“So I'm not a real woman”
Maybe you missed it, I certainly did, so you must have been cozy with me under a rock, but let me catch you up. Serena Williams, you know, the grunting tennis player, said in an interview with the Herald Sun the following: “I have so much respect for so many women. I am about to be a real woman now, you know?” Look, you would shed a tear over that, it's sweet of her, only then I found out that I don't belong to the women she means. Aiaiai. The statement was about being pregnant, becoming a mother, and all the other women who have ever brought a child into the world. She is expecting her first. Okay, okay Serena, I was a bit taken aback by that.
I am on an editorial team with quite a few women per square meter. If one isn't on her period, the other one is. The colleague on the left is on the line (and otherwise the one on the right), the next one has breathtaking expensive boots bought and there is grumbling about men. Women things, yes. If you ask me, all very real specimens. Even though we may not be proud mothers of two (or three, or four) and giving birth to a little one is still uncharted territory.

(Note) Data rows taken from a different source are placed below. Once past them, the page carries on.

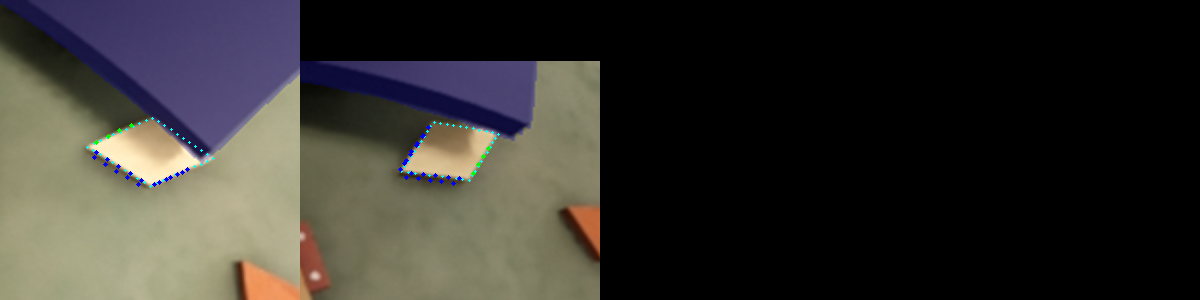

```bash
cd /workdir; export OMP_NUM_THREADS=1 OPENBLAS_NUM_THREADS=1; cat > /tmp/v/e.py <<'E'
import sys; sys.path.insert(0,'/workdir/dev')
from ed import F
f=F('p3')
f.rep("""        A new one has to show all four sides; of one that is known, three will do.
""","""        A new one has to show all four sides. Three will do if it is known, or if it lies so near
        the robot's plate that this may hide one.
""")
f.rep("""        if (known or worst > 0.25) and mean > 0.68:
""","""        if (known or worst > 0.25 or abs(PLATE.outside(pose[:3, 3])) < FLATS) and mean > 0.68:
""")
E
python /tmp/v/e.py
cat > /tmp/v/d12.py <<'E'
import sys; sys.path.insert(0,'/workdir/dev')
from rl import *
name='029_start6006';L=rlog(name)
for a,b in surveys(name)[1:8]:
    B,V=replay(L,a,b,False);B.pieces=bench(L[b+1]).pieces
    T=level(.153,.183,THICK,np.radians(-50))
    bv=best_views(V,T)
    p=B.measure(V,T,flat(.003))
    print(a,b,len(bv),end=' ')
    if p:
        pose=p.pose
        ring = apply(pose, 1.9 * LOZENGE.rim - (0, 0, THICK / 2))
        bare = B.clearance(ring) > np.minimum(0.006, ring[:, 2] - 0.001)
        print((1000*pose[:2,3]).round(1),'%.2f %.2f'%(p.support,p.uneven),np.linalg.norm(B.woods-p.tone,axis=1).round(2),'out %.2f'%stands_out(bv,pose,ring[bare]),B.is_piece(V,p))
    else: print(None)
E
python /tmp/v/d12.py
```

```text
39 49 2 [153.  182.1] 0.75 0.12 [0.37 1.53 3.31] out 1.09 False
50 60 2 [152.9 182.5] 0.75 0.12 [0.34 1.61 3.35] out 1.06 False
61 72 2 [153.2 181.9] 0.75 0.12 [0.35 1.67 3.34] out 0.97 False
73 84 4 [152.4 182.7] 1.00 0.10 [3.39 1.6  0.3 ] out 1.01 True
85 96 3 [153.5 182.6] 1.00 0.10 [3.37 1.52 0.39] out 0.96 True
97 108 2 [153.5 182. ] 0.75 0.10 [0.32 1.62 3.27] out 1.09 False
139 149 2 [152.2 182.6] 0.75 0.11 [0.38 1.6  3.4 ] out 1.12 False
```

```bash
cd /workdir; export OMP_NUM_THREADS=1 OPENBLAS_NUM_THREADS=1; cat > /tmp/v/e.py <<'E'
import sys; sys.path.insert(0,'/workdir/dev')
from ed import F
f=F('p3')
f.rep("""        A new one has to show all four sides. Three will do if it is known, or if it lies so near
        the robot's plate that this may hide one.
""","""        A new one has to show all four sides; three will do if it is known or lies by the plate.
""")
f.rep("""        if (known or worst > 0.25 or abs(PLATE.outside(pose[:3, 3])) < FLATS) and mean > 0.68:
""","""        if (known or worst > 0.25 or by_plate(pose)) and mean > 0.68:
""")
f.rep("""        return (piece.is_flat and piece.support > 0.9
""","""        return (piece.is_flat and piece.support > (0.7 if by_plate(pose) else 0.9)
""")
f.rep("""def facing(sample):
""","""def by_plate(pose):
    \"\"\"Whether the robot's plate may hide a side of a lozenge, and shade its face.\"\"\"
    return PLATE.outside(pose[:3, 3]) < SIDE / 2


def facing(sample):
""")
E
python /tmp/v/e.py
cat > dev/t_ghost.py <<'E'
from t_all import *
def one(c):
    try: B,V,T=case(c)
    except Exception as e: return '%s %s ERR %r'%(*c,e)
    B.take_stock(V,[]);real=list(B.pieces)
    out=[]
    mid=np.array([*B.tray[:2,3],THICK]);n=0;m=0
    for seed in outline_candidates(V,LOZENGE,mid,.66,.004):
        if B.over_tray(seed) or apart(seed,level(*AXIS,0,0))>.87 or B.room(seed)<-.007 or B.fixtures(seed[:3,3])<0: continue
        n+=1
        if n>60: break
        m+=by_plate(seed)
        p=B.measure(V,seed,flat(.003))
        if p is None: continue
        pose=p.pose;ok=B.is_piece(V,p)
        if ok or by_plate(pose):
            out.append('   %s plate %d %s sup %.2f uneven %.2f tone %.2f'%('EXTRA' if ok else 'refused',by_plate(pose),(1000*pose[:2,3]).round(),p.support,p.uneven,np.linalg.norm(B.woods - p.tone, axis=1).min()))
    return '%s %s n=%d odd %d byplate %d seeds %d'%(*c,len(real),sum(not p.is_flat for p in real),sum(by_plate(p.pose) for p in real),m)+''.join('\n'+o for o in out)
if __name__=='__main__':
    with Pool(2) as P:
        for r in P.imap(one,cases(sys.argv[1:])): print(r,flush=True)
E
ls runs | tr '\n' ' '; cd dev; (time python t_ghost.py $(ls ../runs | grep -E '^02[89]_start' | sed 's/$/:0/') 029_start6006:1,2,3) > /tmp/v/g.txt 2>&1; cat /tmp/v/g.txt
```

And a few actually are; in my eyes, they are just as much women as the childless (or child-free, you can call it that too) rest. By the way, they are also masters in the planning aspect of life, good grief, because the hockey practice is ticked off in one breath with the laundry and a business lunch. Now, Serena probably doesn't say this to turn women who don't see motherhood that way (or can't have children, let's not forget that) around, but I don't find it very handy or three-musketeer-like collegial of her. If I decide not to have children, and as you know they are not in my five-year plan, I don't feel any less feminine about it. If a woman cannot have children, she is not any less real because of it. And honestly, since when is having children the highest achievable goal in life? I certainly believe that giving birth brings out the primal instinct of being a woman. I am also convinced that you will forever be in a loving state towards your child. But that doesn't mean that the childless woman doesn't know what love is or isn't a real woman.
“Since when is having children the highest achievable goal in a woman's life?”
Anyway, quite dubious, because what actually is a real woman? According to Wiki, I'm completely safe, because you are a woman if you are an adult human of the female sex. Relief all around. I was starting to doubt my womanhood a bit after Serena's statement (not really, don't worry). But the last time I checked in the smallest room, I was still in the reassuring Wiki category. Although you might start to doubt if you see me darting around in Allstars without makeup on the weekend, but we won't talk about that. One in five women in the Netherlands chooses not to bring children into the world, says the CBS, even though they can.
I think it's beautiful when a woman chooses to have a child. But not being a real woman if I don't experience this? Hmmm, I don't think so. It could just be that your life path happens to take a different turn. So Serena, I especially hope that you feel just as much a woman after your childbirth and as a mother of your child as you do now. Because actually, it's just a shame that you have to have a child for that.